The Chaos Communication Congress is growing! Actually, it’s not, but there may be an ‘overflow venue’ for everyone who didn’t get a ticket. There’s a slack up for people who didn’t get a ticket to 33C3 but would still like to rent a venue, set up some tables, stream some videos, and generally have a good time.

Need to test a lot of batteries? Have one of those magnetic parts tray/dish things sitting around? This is freakin’ brilliant. Put your batteries vertically in a metal dish, clip one lead of a meter to the dish and probe each battery with the other lead of your meter.

Pravda reports the USS Zumwalt and HMS Duncan – the most technologically advanced ships in the US and Royal Navies – have turned into, ‘useless tin cans due to China’, with ‘Microchips made in China putting the vessels out of action’. Again, Pravda reports this, so don’t worry. In other news, someone found a few USB drives in a parking lot in Norfolk, Virginia.

Here’s how discourse goes on the Internet. Someone does something. Everyone says it’s stupid. We wait a few days or weeks. Someone posts something on Medium telling everyone it’s actually okay. Public opinion is muddled until the actual issue being discussed is rendered technologically irrelevant. For the newest MacBook Pro, we’re currently at stage 3 and ‘it’s kind of great for hackers’. Now if only we knew how to make USB-C ports work with microcontrollers…

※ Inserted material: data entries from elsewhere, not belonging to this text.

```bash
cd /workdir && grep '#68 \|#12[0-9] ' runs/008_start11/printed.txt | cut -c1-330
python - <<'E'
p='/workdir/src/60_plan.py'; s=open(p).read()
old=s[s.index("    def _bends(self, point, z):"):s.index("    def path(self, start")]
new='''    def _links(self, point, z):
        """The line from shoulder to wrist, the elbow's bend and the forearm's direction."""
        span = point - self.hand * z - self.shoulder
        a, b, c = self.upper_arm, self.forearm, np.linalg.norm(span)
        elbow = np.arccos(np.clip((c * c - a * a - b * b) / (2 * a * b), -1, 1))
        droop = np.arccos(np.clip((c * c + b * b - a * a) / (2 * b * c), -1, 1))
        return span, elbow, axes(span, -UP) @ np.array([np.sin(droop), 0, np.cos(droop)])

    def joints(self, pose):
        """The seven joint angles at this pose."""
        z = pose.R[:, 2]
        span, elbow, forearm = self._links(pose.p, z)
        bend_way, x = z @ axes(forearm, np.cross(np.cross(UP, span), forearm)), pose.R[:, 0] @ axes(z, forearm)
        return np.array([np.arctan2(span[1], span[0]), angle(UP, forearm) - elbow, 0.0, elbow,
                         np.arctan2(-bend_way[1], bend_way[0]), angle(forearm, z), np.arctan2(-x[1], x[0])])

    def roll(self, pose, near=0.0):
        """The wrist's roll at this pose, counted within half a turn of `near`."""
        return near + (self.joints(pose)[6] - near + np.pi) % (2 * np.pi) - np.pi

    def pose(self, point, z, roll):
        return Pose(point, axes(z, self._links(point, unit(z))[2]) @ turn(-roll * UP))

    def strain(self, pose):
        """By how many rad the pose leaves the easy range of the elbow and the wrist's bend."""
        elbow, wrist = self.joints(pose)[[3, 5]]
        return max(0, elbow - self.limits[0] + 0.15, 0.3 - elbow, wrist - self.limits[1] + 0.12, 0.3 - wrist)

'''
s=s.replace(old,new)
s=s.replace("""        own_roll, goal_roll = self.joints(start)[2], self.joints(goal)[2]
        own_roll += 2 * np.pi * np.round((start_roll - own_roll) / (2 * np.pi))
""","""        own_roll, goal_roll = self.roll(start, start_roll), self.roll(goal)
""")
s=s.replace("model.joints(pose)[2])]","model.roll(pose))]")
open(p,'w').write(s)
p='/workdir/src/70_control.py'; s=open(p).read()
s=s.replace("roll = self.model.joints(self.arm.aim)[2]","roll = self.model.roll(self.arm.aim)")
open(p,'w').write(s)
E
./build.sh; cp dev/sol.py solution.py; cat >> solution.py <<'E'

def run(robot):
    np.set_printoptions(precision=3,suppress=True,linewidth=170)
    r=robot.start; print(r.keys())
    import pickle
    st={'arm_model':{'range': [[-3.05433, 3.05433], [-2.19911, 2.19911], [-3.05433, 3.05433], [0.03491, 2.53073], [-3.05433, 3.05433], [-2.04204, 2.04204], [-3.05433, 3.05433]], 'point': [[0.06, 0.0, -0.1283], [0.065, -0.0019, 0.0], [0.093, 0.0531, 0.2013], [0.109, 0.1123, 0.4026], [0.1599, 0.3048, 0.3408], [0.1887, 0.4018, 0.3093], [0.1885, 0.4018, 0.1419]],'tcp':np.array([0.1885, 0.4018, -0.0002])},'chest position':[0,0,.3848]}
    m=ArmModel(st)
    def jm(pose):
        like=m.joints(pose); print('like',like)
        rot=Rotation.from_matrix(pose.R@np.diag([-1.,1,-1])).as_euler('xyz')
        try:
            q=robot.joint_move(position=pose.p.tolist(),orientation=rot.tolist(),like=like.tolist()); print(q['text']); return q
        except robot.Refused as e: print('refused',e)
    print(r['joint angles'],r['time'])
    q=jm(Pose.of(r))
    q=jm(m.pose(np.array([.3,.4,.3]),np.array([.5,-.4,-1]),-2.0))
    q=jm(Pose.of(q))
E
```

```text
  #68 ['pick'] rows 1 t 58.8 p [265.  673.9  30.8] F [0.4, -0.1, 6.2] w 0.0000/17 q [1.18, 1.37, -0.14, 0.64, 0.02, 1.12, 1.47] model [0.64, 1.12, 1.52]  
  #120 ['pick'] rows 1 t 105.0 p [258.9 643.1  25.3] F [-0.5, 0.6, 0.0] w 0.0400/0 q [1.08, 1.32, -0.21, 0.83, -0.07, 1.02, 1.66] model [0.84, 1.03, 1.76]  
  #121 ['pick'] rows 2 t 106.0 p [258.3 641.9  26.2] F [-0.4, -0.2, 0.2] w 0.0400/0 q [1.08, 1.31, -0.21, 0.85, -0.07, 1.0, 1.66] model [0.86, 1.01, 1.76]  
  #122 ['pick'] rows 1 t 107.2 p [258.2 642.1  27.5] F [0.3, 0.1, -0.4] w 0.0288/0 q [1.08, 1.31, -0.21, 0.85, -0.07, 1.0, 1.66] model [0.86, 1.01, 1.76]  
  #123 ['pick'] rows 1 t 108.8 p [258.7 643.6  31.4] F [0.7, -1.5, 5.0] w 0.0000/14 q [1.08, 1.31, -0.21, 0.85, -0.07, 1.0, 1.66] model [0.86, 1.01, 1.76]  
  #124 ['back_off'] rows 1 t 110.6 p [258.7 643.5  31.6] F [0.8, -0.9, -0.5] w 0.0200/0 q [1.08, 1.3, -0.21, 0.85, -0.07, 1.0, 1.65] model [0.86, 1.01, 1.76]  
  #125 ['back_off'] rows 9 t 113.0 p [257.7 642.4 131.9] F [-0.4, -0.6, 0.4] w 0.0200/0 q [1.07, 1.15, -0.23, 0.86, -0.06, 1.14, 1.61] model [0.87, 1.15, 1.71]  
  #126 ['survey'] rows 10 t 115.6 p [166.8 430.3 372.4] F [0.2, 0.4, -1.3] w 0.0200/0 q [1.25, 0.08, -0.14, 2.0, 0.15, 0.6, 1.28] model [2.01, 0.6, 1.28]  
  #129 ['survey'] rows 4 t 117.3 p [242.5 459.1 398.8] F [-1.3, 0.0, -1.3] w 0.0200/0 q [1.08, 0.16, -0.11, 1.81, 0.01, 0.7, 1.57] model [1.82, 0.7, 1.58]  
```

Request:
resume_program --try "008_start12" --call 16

If you have a Prusa i3, here’s a free gift: a Spitfire. The files to print a remote control, 973mm Spitfire Mk XVI are now free for Prusa i3 and i3 Mk 2 owners. Why? Because it’s cool, duh, and [Stephan Dokupil] and [Patrik Svida], the guys behind the Spitfire and other 3D printed RC planes, are also in Czech. Now all we need are Czech roundel stickers.